Pablo saluda al inicio de su carta a los cristianos de Corinto y lo hace deseando que la paz y la gracia de parte de Dios, nuestro Padre, y del Señor Jesús esté con ellos. Y en su saludo, les dice que han sido enriquecidos en todo: en el hablar y en el saber. Les recuerda que no carecen de ningún don.
La conciencia de la comunidad cristiana a la que se dirige Pablo es la de estar viviendo el tiempo nuevo y definitivo, el tiempo de las promesas realizadas, la plenitud de los tiempos. Las profecías y las visiones de antaño se habían realizado. Las palabras y oráculos pronunciados desde antiguo habían sido corroboradas en la resurrección del Señor.
La liberación de toda esclavitud y sometimiento se había realizado. Todo había sido sometido por Jesús. Todo. Hasta la muerte. Eran hombres y mujeres libres. Eran pueblo nuevo. Humanidad recreada. Pero la comunidad de Corinto a la que escribe Pablo está envuelta en conflictos entre ellos y escándalos debido a comportamientos de algunos de sus miembros. Hay división dentro de la comunidad. Se han formado grupos que se enfrentan entre ellos. Tras cada uno de estos grupos hay ideologías distintas en confrontación abierta.
En La alegría del Evangelio, Francisco afirmaba que «en algunas comunidades cristianas, y aun entre personas consagradas, consentimos diversas formas de odio, divisiones, calumnias, difamaciones, venganzas, celos, deseos de imponer las propias ideas a costa de cualquier cosa, y hasta persecuciones que parecen una implacable caza de brujas» (EG 100).
Y nos ha recordado reiteradamente que en la raíz de todo ello está la mundanidad espiritual: «Dentro del Pueblo de Dios y en las distintas comunidades, ¡cuántas guerras! En el barrio, en el puesto de trabajo, ¡cuántas guerras por envidias y celos, también entre cristianos!
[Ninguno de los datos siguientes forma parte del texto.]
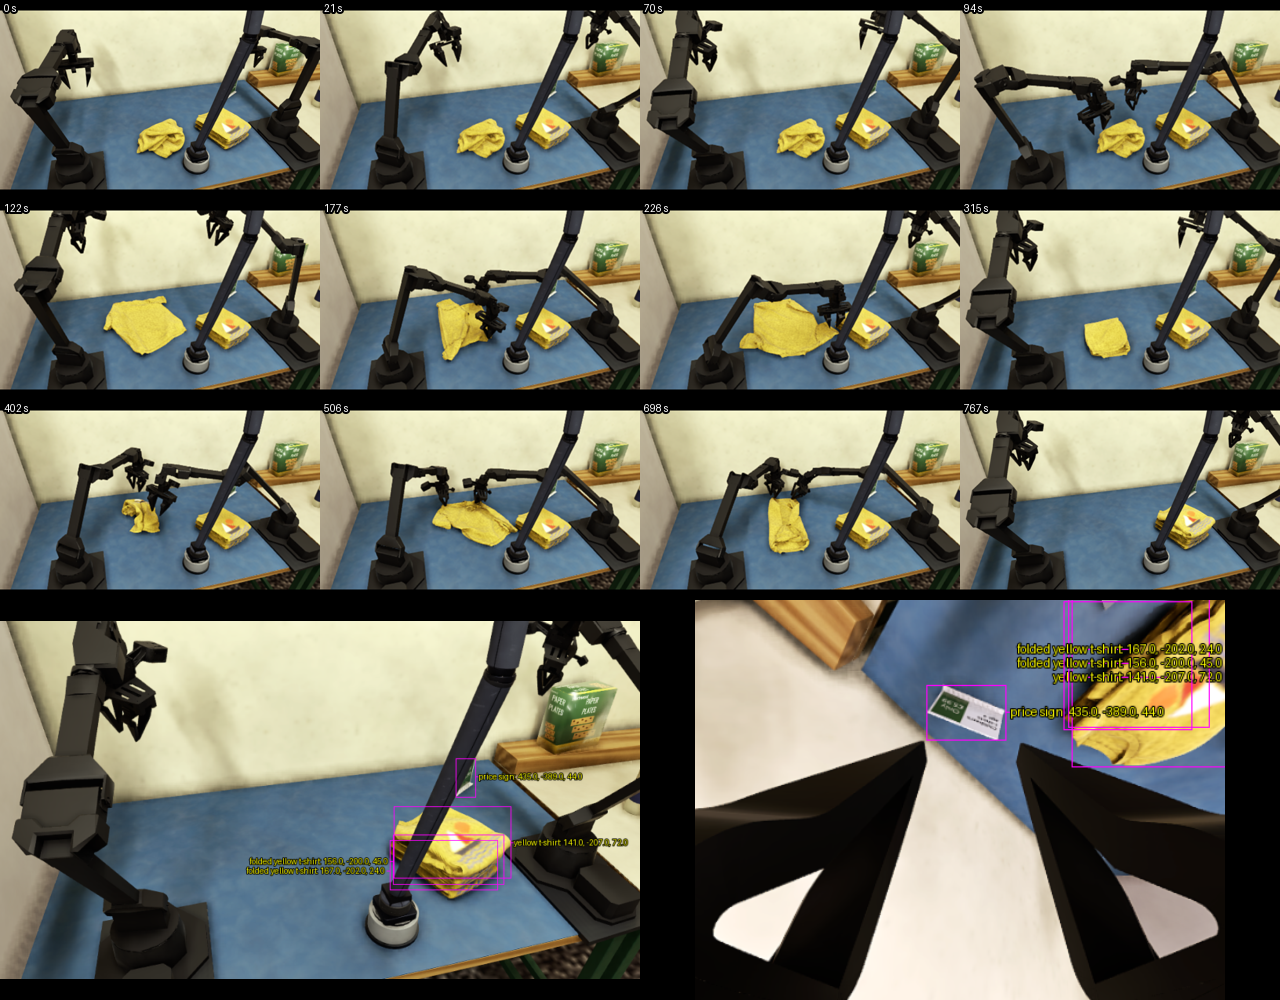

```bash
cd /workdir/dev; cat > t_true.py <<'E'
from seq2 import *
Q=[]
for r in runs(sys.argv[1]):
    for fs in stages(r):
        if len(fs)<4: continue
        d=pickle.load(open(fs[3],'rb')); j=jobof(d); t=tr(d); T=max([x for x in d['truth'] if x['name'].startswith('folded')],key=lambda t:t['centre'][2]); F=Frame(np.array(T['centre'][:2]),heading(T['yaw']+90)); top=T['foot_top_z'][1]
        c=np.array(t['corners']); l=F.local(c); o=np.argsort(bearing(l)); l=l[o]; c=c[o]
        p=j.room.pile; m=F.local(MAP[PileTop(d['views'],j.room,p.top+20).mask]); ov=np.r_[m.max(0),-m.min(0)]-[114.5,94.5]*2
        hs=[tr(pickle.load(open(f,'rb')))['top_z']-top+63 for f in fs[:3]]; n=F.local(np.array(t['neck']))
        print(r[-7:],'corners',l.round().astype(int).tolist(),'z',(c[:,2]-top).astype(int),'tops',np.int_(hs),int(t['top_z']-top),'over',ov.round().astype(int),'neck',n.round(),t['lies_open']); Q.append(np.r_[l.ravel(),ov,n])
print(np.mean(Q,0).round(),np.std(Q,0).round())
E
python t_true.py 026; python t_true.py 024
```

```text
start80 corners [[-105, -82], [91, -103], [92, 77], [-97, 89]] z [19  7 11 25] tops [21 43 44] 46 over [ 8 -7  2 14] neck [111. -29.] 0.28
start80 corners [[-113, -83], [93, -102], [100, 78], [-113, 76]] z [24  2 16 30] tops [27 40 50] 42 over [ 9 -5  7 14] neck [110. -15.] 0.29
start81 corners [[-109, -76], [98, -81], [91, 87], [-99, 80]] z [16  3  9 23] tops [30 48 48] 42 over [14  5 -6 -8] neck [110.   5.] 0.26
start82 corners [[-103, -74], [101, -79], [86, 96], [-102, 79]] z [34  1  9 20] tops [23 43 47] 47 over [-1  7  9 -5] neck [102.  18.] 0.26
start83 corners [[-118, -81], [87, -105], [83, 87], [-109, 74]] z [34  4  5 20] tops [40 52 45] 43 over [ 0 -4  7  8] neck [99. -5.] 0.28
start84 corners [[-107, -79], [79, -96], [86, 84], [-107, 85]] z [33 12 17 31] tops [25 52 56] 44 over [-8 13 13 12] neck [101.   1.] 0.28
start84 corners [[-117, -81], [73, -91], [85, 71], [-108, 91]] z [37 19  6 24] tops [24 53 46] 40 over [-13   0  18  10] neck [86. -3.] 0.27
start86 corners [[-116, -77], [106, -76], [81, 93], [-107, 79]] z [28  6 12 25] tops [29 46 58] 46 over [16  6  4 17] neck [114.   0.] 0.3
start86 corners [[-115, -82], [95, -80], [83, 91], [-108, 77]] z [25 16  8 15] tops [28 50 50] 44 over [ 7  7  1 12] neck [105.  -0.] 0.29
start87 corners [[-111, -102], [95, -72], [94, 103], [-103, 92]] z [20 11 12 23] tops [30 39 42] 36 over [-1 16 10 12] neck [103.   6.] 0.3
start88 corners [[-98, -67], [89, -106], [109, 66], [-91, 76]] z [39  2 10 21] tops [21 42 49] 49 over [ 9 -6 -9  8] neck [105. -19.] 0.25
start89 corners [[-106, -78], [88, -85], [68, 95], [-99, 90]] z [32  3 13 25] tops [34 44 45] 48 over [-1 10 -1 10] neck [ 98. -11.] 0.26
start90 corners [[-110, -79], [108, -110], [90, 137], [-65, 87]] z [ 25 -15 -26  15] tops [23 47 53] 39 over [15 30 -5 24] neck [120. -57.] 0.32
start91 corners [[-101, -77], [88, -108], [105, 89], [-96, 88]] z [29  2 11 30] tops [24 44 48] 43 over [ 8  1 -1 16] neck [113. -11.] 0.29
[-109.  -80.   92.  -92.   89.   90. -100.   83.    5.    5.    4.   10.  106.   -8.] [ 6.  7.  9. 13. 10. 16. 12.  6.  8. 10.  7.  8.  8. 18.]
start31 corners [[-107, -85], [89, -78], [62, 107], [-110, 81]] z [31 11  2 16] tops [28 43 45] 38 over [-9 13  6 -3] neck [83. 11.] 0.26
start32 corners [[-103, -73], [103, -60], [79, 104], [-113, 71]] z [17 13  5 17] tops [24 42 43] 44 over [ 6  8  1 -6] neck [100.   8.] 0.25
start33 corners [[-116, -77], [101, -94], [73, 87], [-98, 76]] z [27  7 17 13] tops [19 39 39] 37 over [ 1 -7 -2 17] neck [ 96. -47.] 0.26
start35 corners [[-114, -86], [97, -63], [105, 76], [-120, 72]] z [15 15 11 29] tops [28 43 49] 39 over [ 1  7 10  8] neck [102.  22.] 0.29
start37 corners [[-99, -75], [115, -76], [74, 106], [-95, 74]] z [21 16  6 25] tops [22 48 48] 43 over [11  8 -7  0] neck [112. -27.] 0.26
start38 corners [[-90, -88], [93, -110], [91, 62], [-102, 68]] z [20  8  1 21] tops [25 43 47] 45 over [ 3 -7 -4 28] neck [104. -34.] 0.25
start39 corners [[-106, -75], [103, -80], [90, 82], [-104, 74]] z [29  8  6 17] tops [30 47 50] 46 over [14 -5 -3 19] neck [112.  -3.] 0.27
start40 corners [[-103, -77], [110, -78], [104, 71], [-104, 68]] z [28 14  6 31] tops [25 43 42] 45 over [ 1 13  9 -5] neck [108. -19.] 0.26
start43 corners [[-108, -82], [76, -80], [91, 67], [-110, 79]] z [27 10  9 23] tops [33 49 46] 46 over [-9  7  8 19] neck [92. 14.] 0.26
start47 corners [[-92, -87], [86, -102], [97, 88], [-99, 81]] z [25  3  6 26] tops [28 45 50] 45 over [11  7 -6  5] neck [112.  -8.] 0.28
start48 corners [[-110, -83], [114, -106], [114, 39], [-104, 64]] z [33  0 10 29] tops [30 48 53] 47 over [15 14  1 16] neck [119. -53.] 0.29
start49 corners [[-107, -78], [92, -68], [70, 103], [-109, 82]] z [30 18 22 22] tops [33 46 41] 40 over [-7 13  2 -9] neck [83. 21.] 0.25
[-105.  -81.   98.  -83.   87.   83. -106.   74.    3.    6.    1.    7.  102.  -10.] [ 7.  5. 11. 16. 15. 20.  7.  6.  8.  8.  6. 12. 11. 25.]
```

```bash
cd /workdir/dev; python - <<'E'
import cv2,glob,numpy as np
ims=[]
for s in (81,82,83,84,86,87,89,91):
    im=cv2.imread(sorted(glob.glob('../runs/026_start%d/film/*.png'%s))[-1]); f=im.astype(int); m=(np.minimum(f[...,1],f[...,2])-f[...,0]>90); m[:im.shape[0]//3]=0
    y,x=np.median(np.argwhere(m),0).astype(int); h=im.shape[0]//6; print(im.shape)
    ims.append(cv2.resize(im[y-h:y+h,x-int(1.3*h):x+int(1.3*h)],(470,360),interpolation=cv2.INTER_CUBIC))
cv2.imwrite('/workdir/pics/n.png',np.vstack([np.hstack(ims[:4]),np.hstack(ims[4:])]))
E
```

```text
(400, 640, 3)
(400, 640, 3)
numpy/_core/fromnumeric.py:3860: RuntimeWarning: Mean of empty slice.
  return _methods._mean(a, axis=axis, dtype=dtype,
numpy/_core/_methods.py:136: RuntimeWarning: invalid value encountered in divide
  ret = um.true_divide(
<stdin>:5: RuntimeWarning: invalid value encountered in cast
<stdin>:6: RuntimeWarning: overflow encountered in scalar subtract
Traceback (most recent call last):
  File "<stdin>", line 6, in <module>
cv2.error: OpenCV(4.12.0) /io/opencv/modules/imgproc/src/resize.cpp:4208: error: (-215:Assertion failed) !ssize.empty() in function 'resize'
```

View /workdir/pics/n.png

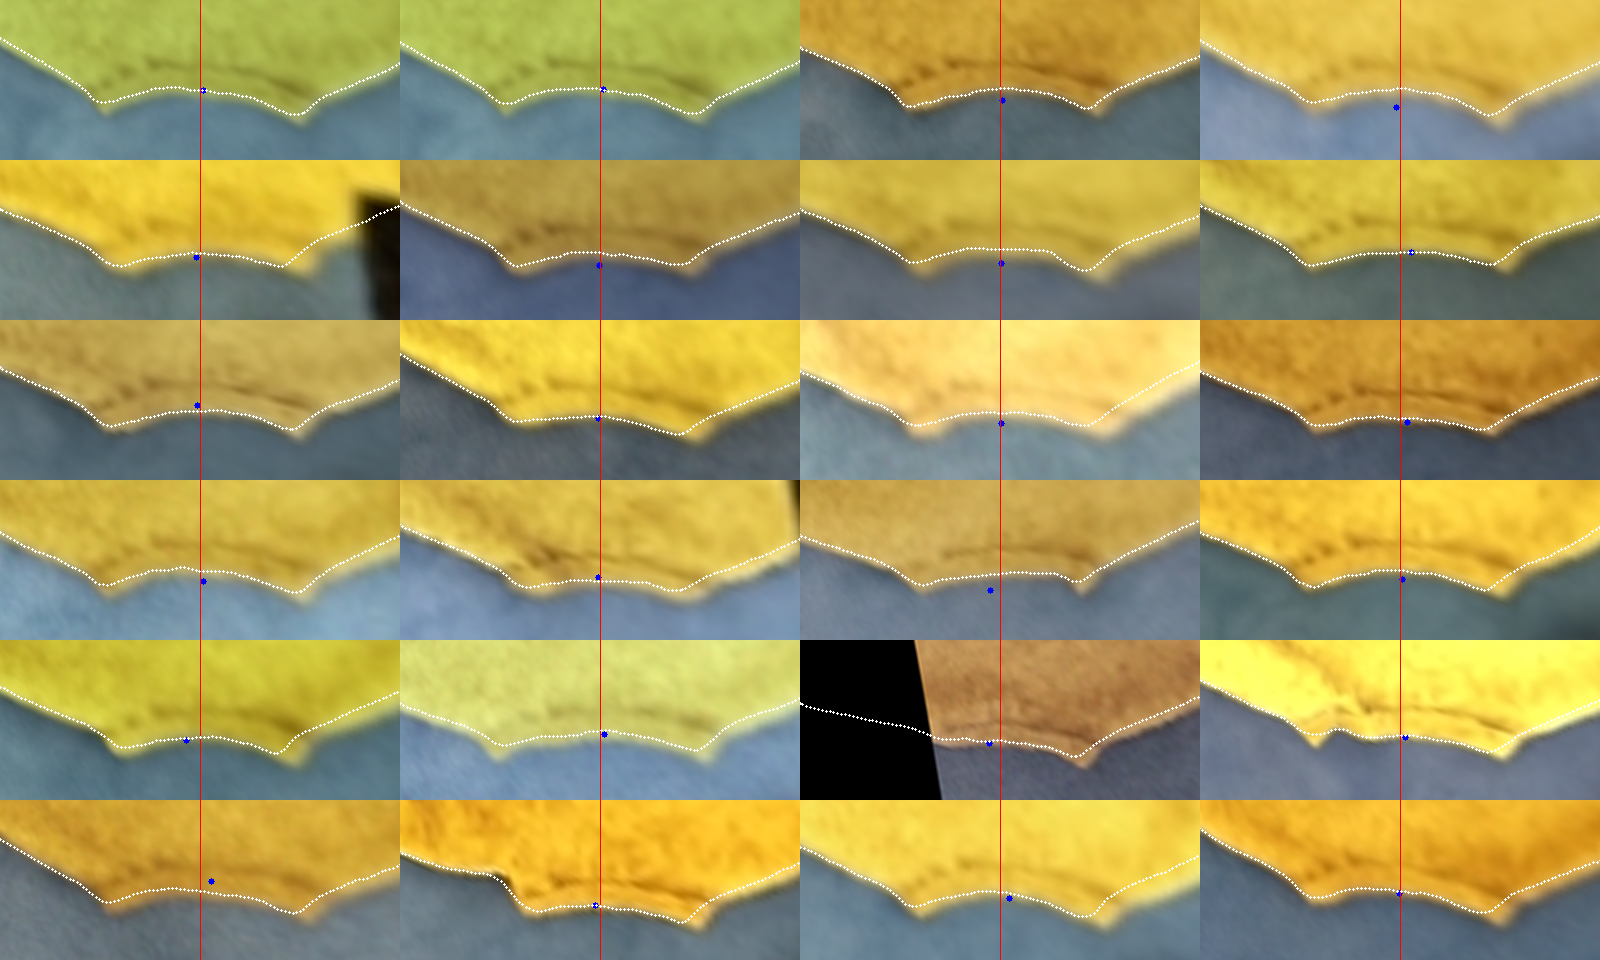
La mundanidad espiritual lleva a algunos cristianos a estar en guerra con otros cristianos que se interponen en su búsqueda de poder, prestigio, placer o seguridad económica» (EG 98)
Enfrascada en todo esto la comunidad cristiana yerra el rumbo, queda desnortada ya que «no sale realmente a buscar a los perdidos ni a las inmensas multitudes sedientas de Cristo» (EG 95) Es la autorreferencialidad de la que tantas veces nos ha hablado, «una tremenda corrupción con apariencia de bien» (EG 97).
¡Dios nos libre de una Iglesia mundana bajo ropajes espirituales o pastorales!